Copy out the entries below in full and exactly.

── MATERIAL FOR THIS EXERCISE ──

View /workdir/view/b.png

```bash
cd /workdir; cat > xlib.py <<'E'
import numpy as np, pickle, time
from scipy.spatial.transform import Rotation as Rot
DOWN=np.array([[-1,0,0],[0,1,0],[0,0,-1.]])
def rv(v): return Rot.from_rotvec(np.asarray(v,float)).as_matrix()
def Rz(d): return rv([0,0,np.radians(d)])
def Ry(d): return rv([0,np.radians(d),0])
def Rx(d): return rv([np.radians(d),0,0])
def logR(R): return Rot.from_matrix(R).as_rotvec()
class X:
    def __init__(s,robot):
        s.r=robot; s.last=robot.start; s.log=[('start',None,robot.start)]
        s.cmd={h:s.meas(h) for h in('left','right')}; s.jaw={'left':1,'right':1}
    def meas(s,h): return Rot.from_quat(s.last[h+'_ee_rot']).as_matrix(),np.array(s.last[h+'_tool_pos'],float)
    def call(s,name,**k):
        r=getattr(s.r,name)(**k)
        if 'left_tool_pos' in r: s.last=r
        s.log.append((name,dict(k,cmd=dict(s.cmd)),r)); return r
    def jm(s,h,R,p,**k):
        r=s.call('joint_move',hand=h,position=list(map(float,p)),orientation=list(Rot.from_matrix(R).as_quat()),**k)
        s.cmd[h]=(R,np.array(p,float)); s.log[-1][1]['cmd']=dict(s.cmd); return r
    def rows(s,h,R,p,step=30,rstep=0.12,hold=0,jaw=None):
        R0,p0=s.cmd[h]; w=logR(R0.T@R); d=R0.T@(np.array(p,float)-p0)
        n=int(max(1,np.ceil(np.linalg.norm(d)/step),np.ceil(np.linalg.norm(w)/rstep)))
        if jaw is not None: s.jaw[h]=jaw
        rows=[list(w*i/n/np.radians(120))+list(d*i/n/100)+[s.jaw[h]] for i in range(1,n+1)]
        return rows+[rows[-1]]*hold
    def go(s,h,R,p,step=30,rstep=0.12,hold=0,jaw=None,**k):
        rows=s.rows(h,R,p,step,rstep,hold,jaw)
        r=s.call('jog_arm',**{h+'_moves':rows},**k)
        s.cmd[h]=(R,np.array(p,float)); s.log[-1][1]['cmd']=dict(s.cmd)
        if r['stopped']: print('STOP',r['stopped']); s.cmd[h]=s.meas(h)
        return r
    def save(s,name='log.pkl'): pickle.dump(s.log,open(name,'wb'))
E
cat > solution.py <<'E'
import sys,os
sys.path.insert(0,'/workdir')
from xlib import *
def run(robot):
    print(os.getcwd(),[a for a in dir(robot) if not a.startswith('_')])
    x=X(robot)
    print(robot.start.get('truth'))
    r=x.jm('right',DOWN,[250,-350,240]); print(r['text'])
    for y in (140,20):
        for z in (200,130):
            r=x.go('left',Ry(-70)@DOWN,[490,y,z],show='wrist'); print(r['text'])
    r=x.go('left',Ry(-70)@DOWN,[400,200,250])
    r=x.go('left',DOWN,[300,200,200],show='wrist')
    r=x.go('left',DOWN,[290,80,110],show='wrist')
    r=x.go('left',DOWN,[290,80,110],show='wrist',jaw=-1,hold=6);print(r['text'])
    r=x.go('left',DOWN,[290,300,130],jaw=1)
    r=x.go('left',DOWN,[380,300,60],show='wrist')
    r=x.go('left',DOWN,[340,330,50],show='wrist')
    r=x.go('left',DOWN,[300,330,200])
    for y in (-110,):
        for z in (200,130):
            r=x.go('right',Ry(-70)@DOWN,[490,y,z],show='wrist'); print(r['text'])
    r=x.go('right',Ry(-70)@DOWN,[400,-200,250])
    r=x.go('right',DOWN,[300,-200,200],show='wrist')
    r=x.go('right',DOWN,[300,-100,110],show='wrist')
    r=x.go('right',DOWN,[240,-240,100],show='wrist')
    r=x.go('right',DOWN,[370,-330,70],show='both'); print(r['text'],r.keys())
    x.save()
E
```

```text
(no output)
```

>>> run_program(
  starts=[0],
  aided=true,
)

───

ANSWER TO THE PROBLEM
View /workdir/view/b.png

```bash
cd /workdir; cat > xlib.py <<'E'
import numpy as np, pickle, time
from scipy.spatial.transform import Rotation as Rot
DOWN=np.array([[-1,0,0],[0,1,0],[0,0,-1.]])
def rv(v): return Rot.from_rotvec(np.asarray(v,float)).as_matrix()
def Rz(d): return rv([0,0,np.radians(d)])
def Ry(d): return rv([0,np.radians(d),0])
def Rx(d): return rv([np.radians(d),0,0])
def logR(R): return Rot.from_matrix(R).as_rotvec()
class X:
    def __init__(s,robot):
        s.r=robot; s.last=robot.start; s.log=[('start',None,robot.start)]
        s.cmd={h:s.meas(h) for h in('left','right')}; s.jaw={'left':1,'right':1}
    def meas(s,h): return Rot.from_quat(s.last[h+'_ee_rot']).as_matrix(),np.array(s.last[h+'_tool_pos'],float)
    def call(s,name,**k):
        r=getattr(s.r,name)(**k)
        if 'left_tool_pos' in r: s.last=r
        s.log.append((name,dict(k,cmd=dict(s.cmd)),r)); return r
    def jm(s,h,R,p,**k):
        r=s.call('joint_move',hand=h,position=list(map(float,p)),orientation=list(Rot.from_matrix(R).as_quat()),**k)
        s.cmd[h]=(R,np.array(p,float)); s.log[-1][1]['cmd']=dict(s.cmd); return r
    def rows(s,h,R,p,step=30,rstep=0.12,hold=0,jaw=None):
        R0,p0=s.cmd[h]; w=logR(R0.T@R); d=R0.T@(np.array(p,float)-p0)
        n=int(max(1,np.ceil(np.linalg.norm(d)/step),np.ceil(np.linalg.norm(w)/rstep)))
        if jaw is not None: s.jaw[h]=jaw
        rows=[list(w*i/n/np.radians(120))+list(d*i/n/100)+[s.jaw[h]] for i in range(1,n+1)]
        return rows+[rows[-1]]*hold
    def go(s,h,R,p,step=30,rstep=0.12,hold=0,jaw=None,**k):
        rows=s.rows(h,R,p,step,rstep,hold,jaw)
        r=s.call('jog_arm',**{h+'_moves':rows},**k)
        s.cmd[h]=(R,np.array(p,float)); s.log[-1][1]['cmd']=dict(s.cmd)
        if r['stopped']: print('STOP',r['stopped']); s.cmd[h]=s.meas(h)
        return r
    def save(s,name='log.pkl'): pickle.dump(s.log,open(name,'wb'))
E
cat > solution.py <<'E'
import sys,os
sys.path.insert(0,'/workdir')
from xlib import *
def run(robot):
    print(os.getcwd(),[a for a in dir(robot) if not a.startswith('_')])
    x=X(robot)
    print(robot.start.get('truth'))
    r=x.jm('right',DOWN,[250,-350,240]); print(r['text'])
    for y in (140,20):
        for z in (200,130):
            r=x.go('left',Ry(-70)@DOWN,[490,y,z],show='wrist'); print(r['text'])
    r=x.go('left',Ry(-70)@DOWN,[400,200,250])
    r=x.go('left',DOWN,[300,200,200],show='wrist')
    r=x.go('left',DOWN,[290,80,110],show='wrist')
    r=x.go('left',DOWN,[290,80,110],show='wrist',jaw=-1,hold=6);print(r['text'])
    r=x.go('left',DOWN,[290,300,130],jaw=1)
    r=x.go('left',DOWN,[380,300,60],show='wrist')
    r=x.go('left',DOWN,[340,330,50],show='wrist')
    r=x.go('left',DOWN,[300,330,200])
    for y in (-110,):
        for z in (200,130):
            r=x.go('right',Ry(-70)@DOWN,[490,y,z],show='wrist'); print(r['text'])
    r=x.go('right',Ry(-70)@DOWN,[400,-200,250])
    r=x.go('right',DOWN,[300,-200,200],show='wrist')
    r=x.go('right',DOWN,[300,-100,110],show='wrist')
    r=x.go('right',DOWN,[240,-240,100],show='wrist')
    r=x.go('right',DOWN,[370,-330,70],show='both'); print(r['text'],r.keys())
    x.save()
E
```

```text
(no output)
```

>>> run_program(
  starts=[0],
  aided=true,
)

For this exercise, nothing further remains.